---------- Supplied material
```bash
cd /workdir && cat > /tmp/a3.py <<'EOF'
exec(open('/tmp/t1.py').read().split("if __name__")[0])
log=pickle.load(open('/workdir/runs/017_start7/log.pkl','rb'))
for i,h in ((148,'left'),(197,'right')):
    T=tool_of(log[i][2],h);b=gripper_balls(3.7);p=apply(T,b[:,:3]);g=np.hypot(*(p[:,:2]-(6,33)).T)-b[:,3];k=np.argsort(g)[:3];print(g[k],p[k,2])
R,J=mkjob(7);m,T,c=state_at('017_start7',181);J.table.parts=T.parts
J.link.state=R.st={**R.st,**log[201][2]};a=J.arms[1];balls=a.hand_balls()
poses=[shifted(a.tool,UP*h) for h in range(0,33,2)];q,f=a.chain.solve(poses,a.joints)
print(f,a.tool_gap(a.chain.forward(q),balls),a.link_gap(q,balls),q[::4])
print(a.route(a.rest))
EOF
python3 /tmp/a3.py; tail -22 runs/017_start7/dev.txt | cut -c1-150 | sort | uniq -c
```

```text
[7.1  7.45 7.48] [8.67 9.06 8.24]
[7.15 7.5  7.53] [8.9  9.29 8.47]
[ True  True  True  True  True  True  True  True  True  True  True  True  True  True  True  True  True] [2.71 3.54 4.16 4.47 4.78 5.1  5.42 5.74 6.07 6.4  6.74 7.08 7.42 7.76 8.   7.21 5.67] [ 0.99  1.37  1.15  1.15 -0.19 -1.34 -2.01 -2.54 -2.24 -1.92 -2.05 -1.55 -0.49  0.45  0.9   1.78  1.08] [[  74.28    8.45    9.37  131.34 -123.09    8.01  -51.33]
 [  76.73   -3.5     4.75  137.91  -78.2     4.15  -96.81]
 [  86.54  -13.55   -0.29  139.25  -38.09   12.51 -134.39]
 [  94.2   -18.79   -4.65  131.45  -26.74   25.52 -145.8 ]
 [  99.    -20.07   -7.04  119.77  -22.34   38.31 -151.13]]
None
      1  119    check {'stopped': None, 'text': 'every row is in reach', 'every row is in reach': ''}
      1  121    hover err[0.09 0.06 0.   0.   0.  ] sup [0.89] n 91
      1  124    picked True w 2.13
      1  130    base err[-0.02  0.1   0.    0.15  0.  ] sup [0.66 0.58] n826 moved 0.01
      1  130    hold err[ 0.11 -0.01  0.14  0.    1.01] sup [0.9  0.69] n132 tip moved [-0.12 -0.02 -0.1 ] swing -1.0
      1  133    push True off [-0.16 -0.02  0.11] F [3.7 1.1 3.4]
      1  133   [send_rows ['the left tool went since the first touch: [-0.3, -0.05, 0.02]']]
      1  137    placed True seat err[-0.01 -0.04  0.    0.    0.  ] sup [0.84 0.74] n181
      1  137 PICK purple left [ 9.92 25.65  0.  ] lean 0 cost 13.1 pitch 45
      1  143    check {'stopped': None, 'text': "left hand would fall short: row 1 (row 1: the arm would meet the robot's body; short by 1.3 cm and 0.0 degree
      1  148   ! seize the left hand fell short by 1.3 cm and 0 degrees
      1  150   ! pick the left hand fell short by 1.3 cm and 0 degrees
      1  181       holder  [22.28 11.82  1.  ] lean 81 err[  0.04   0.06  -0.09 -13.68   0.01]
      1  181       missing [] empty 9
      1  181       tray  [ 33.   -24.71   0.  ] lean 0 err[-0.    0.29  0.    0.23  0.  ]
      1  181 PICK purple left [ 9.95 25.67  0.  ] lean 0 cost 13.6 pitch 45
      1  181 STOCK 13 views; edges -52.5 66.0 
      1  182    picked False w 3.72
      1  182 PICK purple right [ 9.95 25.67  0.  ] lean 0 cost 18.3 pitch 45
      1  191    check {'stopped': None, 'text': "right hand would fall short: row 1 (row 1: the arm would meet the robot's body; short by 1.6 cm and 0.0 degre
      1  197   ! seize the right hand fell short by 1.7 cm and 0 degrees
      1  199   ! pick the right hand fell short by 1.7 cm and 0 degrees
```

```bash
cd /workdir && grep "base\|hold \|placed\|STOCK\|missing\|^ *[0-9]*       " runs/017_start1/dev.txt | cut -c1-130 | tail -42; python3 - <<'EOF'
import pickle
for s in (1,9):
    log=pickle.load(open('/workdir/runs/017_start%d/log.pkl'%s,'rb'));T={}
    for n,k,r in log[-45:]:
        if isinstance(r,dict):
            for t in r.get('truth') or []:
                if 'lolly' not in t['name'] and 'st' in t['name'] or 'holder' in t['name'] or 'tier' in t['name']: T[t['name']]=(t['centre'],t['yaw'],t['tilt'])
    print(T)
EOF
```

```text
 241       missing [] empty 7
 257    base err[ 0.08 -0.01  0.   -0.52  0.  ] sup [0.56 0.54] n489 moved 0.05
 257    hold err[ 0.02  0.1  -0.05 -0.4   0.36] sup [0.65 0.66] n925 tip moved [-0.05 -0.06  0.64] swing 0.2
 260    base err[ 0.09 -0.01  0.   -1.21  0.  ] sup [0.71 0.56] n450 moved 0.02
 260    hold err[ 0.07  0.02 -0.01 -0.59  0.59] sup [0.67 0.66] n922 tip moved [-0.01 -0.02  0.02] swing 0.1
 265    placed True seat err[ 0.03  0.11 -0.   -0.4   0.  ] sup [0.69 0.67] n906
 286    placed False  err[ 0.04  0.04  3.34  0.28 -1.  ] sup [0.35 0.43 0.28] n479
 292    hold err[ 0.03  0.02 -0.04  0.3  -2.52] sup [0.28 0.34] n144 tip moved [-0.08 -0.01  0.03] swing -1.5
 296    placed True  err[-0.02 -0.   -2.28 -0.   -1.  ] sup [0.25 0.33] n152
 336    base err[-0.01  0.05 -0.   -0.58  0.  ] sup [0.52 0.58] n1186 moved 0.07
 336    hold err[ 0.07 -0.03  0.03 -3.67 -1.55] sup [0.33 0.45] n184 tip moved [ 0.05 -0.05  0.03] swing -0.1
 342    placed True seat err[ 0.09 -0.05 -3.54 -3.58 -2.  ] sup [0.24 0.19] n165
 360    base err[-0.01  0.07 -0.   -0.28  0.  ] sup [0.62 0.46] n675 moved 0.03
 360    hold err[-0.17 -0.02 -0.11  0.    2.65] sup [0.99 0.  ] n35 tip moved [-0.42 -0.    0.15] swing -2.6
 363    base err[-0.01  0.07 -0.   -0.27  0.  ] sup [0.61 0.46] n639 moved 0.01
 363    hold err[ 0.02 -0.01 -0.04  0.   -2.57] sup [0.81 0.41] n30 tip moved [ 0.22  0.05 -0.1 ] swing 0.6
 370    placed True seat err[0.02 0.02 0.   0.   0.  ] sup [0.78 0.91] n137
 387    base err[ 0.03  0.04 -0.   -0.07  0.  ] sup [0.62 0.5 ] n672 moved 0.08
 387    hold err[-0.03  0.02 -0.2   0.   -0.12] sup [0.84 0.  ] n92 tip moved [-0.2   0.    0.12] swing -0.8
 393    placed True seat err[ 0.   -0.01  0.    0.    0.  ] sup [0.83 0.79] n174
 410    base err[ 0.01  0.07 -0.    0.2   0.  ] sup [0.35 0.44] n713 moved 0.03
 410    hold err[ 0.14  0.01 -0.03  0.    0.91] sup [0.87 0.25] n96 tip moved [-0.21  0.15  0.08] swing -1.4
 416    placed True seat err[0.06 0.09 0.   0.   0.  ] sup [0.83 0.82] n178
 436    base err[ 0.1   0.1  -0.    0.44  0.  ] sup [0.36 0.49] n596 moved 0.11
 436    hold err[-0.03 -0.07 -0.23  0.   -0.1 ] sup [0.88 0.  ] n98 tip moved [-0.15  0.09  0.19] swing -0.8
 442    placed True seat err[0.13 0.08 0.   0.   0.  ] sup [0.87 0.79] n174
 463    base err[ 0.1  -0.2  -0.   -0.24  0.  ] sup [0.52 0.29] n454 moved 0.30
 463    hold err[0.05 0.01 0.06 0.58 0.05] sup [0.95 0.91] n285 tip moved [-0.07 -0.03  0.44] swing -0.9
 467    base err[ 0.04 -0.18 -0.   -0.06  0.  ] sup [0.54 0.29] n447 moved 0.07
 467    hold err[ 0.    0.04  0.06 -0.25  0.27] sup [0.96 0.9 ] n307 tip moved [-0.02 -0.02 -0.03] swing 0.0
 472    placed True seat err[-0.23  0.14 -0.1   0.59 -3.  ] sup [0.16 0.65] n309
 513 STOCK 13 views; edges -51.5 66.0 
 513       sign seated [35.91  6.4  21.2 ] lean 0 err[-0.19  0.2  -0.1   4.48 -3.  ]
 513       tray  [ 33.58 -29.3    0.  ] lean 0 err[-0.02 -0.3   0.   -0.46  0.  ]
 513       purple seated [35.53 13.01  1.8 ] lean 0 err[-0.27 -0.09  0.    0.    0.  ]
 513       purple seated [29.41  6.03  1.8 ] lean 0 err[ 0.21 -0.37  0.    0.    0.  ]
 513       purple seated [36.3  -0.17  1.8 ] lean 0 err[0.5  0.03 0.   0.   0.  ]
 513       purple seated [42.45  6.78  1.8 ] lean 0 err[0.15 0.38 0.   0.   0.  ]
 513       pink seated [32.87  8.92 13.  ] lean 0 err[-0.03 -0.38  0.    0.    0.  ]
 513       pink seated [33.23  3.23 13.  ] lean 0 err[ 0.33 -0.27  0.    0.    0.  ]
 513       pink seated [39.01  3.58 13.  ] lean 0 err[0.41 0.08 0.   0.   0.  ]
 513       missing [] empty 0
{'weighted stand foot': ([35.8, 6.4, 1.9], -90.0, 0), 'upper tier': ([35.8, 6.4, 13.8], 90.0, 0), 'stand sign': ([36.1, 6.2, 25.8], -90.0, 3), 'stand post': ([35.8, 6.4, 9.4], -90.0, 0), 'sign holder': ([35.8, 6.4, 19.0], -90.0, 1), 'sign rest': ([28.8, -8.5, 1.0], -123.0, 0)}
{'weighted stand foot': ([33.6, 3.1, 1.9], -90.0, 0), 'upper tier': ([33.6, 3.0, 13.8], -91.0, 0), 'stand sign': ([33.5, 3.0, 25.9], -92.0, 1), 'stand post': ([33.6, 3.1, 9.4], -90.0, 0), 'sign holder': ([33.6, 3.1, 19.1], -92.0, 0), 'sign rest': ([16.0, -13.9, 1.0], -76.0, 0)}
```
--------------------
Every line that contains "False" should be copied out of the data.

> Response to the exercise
      1  182    picked False w 3.72
 286    placed False  err[ 0.04  0.04  3.34  0.28 -1.  ] sup [0.35 0.43 0.28] n479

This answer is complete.